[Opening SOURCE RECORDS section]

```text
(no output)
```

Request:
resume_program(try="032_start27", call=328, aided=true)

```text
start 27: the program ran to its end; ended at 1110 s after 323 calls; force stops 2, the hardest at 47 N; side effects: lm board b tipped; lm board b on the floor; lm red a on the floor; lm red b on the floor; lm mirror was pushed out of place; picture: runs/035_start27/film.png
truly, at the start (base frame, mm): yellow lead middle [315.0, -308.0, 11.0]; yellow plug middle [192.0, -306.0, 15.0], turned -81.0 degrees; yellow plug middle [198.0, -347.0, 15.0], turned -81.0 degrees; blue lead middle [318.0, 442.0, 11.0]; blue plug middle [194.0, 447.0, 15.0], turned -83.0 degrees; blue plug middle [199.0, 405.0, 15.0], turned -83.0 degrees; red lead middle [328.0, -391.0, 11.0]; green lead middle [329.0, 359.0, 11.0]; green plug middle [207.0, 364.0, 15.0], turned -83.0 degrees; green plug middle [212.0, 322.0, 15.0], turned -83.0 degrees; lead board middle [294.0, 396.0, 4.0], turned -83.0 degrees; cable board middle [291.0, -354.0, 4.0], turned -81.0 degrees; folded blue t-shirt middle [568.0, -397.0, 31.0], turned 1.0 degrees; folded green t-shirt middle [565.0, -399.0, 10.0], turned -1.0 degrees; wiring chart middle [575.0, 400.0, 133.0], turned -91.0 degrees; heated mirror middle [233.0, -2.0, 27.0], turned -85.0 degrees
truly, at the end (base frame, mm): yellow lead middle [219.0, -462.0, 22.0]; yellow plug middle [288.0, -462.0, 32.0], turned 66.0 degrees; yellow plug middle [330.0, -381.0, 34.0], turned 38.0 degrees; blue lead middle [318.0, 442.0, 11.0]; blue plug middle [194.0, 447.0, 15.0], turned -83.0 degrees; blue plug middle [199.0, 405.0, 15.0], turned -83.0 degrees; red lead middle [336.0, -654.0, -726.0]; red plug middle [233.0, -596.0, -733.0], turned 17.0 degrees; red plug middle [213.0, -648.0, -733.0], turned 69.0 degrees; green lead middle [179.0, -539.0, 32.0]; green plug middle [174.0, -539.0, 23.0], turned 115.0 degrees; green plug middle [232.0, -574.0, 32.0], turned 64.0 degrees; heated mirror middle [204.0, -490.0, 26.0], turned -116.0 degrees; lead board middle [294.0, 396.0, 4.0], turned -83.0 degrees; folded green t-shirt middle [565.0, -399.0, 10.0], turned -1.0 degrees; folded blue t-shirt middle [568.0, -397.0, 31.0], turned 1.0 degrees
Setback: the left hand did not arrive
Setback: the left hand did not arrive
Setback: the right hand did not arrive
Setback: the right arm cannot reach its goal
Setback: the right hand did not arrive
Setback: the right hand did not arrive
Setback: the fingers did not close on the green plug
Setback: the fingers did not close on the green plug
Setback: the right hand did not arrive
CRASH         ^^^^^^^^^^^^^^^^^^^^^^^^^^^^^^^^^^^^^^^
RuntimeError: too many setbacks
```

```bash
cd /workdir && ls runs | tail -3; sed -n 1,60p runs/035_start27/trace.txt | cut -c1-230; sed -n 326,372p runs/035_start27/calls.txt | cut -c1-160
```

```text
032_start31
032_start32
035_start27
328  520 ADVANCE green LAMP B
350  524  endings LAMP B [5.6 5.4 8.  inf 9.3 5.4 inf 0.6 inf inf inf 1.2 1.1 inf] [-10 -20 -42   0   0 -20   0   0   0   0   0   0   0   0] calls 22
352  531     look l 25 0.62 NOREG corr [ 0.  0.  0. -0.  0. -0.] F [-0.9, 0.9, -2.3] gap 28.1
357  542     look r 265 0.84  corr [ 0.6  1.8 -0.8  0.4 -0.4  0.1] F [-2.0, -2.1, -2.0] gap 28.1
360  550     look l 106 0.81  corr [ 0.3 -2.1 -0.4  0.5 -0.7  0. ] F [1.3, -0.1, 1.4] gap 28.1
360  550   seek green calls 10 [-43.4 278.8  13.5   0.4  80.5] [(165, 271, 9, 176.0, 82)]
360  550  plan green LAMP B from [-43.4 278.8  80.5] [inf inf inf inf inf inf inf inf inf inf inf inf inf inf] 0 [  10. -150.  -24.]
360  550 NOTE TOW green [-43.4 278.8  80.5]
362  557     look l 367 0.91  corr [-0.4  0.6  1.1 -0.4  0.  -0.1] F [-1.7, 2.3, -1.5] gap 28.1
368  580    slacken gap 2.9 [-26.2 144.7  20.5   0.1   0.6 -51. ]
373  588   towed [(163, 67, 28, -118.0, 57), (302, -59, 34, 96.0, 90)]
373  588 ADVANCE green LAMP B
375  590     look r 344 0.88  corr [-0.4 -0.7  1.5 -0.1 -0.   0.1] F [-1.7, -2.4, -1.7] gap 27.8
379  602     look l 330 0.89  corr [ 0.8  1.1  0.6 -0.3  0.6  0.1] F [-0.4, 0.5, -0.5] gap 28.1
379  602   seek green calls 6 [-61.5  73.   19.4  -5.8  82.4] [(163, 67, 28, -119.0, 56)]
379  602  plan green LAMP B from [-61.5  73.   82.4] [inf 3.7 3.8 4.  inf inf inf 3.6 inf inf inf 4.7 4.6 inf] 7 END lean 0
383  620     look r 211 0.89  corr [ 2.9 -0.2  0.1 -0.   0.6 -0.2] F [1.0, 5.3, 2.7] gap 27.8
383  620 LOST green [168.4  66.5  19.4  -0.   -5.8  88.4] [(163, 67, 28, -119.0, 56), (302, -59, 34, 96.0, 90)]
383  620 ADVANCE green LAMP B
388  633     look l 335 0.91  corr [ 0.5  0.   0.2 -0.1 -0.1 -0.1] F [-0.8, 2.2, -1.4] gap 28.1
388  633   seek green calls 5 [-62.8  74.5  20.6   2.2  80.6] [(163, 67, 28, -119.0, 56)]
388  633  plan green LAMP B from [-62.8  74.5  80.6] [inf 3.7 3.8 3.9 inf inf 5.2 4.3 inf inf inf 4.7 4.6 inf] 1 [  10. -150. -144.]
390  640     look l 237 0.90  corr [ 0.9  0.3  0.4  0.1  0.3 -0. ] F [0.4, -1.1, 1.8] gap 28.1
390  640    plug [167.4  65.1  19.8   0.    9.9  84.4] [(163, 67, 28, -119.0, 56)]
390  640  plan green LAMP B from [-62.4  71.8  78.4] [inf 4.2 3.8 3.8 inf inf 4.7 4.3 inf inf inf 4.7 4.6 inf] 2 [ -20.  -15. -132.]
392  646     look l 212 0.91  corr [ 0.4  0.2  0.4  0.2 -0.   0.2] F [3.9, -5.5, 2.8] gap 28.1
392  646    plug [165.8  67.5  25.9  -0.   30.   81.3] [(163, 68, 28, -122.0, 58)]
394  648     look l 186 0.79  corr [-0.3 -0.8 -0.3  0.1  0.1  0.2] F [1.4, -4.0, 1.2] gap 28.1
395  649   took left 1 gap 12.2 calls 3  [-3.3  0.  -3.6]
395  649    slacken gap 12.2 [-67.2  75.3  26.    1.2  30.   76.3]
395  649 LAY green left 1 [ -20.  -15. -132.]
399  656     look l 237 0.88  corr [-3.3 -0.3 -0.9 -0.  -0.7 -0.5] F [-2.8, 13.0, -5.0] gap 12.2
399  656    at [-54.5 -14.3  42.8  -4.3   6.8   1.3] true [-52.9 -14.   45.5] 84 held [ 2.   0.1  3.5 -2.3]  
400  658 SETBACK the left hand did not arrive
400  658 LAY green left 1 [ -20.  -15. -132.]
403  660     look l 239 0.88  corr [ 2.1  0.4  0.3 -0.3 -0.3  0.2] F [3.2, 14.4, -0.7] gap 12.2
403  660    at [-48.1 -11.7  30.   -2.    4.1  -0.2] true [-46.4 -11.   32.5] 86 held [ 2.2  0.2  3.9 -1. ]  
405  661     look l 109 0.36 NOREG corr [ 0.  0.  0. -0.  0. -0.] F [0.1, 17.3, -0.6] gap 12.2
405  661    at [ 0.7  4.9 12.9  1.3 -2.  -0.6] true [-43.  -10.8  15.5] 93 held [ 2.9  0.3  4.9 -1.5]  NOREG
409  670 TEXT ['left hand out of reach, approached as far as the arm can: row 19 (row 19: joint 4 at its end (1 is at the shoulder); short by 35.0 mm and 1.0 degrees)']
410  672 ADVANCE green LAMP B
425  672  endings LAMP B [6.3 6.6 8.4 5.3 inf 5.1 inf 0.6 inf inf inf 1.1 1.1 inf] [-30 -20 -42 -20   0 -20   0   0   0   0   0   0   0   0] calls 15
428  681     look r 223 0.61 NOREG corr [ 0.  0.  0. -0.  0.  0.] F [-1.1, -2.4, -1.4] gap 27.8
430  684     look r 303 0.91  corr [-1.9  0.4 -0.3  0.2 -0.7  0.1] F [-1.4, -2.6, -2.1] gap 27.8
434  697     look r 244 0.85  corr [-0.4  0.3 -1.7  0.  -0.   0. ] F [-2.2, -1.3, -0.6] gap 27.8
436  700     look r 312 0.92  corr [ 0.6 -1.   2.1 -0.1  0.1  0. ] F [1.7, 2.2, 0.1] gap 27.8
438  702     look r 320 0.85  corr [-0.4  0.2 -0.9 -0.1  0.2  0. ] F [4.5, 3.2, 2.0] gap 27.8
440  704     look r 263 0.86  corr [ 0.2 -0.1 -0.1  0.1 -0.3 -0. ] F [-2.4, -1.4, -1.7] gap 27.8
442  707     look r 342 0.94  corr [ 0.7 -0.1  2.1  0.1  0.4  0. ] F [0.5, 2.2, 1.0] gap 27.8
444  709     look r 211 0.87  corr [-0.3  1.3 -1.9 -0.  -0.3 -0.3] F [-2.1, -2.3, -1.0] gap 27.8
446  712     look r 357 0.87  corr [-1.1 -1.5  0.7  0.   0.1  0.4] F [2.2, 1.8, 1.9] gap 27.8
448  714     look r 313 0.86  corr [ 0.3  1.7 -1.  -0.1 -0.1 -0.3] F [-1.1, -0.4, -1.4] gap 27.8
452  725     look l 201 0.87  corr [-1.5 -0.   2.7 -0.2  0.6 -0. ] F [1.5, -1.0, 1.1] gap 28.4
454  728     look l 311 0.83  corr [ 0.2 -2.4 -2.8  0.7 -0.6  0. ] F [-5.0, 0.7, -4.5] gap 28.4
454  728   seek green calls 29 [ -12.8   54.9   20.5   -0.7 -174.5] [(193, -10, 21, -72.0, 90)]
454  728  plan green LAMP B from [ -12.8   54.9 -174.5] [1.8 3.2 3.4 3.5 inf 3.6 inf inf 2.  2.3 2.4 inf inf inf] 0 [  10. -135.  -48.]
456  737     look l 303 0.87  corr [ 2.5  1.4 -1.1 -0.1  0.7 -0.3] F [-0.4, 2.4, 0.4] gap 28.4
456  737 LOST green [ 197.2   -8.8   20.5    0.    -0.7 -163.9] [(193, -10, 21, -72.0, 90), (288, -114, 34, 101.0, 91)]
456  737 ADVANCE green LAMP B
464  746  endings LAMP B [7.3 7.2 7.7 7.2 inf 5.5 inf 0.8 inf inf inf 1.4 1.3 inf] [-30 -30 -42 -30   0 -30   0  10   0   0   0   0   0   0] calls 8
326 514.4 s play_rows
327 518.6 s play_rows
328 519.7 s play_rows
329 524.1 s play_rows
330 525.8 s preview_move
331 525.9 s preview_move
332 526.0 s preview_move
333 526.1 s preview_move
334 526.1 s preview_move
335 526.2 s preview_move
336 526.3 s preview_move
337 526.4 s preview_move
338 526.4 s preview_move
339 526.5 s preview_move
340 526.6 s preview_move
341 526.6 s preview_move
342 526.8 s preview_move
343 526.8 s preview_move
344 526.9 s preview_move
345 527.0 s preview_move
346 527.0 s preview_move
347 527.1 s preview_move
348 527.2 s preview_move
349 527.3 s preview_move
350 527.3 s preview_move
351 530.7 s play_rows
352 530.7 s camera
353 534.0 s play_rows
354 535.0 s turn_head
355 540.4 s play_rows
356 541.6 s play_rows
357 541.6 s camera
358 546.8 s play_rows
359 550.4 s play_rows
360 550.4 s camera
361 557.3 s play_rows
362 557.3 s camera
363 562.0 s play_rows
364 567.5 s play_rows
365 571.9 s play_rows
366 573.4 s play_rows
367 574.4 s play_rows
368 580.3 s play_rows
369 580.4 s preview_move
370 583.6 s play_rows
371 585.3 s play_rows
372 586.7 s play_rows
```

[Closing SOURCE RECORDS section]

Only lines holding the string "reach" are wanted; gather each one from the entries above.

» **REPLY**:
Setback: the right arm cannot reach its goal
409  670 TEXT ['left hand out of reach, approached as far as the arm can: row 19 (row 19: joint 4 at its end (1 is at the shoulder); short by 35.0 mm and 1.0 degrees)']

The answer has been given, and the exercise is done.